I grew up in South Georgia so I know what it’s like to have the fast food alley and that’s about it.  I learned about food from Nick, who grew up eating in Tuscany, where even the idea of eating a cheeseburger will find you alone, pelted with tomatoes.  He exposed me to a world of natural and organic foods.  Thinking about the food, loving the food, and appreciating it like it’s personal art- this is what he gave me.  I picked it up from there and read a ton of material about food combining and basic nutrition and balancing a meal properly.  It has a huge impact on insulin levels and moods and well, everything!  Digestion, skin, mental clarity… it is all food related… rarely is it simply genetic. 

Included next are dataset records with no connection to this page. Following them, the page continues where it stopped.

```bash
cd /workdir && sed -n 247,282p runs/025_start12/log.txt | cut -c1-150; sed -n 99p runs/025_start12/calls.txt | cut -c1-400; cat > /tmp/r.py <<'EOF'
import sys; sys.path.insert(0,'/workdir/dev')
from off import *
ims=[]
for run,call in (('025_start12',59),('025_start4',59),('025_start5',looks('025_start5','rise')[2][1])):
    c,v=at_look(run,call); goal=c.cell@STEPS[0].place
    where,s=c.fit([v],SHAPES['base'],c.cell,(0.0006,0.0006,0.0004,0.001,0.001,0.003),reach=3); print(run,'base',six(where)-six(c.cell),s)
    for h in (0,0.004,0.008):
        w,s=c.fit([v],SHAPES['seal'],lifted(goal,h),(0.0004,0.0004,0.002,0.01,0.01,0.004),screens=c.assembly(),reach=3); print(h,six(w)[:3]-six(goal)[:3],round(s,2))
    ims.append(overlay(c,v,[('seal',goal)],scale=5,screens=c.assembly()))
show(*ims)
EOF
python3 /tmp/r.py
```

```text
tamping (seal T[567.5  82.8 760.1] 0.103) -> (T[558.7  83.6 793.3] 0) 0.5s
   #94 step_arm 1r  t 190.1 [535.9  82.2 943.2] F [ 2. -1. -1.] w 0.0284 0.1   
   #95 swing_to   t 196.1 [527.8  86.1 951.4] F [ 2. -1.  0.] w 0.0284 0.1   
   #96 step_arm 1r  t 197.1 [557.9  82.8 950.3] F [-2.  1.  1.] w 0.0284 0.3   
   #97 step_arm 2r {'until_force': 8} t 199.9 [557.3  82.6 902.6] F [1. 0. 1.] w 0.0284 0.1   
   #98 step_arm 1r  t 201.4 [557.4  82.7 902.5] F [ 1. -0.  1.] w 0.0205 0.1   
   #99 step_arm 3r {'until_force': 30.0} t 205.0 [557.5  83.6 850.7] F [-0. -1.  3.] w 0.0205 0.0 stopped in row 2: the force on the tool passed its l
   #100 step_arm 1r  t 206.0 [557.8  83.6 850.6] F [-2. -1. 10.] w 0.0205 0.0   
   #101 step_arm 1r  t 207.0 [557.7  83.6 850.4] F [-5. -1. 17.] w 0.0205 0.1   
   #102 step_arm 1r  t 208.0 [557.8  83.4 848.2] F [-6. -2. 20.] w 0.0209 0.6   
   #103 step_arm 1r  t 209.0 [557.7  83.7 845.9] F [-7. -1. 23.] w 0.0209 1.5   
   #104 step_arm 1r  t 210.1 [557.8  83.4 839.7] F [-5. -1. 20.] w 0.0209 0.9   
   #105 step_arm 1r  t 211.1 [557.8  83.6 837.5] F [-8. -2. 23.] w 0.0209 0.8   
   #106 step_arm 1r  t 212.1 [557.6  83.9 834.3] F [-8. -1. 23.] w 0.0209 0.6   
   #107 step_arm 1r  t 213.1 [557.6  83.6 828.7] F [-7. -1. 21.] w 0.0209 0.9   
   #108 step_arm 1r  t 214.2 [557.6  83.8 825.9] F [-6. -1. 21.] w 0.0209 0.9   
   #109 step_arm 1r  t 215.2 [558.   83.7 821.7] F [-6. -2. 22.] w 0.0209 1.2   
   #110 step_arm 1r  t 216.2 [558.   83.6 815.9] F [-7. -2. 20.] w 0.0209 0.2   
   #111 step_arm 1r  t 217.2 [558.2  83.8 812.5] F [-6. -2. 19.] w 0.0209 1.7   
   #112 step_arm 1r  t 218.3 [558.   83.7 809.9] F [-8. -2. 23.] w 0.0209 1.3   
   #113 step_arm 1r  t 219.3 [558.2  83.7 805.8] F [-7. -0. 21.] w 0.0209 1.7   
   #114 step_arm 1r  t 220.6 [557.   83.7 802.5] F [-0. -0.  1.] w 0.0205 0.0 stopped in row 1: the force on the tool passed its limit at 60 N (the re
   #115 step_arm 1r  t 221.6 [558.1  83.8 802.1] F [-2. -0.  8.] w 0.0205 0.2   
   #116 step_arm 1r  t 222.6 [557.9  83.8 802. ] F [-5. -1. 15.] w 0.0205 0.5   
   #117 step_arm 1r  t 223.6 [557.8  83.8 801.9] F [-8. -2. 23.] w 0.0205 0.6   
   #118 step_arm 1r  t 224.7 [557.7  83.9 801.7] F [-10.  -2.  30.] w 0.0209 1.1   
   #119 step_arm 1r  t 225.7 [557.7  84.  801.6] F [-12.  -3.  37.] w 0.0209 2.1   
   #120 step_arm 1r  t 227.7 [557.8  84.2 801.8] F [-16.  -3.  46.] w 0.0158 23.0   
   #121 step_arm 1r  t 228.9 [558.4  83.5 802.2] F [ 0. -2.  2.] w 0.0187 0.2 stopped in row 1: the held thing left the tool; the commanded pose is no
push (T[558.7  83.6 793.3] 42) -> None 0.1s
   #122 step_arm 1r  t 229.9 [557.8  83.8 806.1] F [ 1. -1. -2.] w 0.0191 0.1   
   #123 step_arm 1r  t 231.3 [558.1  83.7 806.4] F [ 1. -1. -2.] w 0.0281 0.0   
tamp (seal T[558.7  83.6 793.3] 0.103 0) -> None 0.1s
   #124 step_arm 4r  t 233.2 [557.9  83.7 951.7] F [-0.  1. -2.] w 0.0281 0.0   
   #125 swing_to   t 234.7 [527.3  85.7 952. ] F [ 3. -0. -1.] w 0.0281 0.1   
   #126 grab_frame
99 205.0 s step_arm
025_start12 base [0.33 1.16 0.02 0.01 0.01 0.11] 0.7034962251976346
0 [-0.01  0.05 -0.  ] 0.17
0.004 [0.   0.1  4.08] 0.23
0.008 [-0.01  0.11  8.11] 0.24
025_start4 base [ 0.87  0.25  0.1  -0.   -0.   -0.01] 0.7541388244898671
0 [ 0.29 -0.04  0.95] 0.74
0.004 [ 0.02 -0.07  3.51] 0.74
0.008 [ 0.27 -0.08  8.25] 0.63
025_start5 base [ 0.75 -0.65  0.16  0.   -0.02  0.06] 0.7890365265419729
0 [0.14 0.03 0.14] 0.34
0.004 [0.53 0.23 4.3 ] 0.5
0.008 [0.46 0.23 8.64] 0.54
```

In Germany, I noticed the women.  I would jog from the hotel down the dirt roads cutting through fields and over wooden bridges crossing creeks.  I passed these older women on their bikes going to the market and then peddling back with their produce stemming from the baskets on their handle bars.  It was a beautiful thing to watch.  They really cared about fresh, wholesome food and put energy into making a wonderful meal for their family.  I passed them so often that week they started acknowledging me with a hello and a smile.  It was one of many things that changed my attitude toward food and its connection with my body and also my lifestyle. 

Fine food is a luxury in life.  And, fine food is sometimes remarkably basic.  Tomatoes, garlic, olive oil, basil… a noodle or two!  Not so many, many ingredients.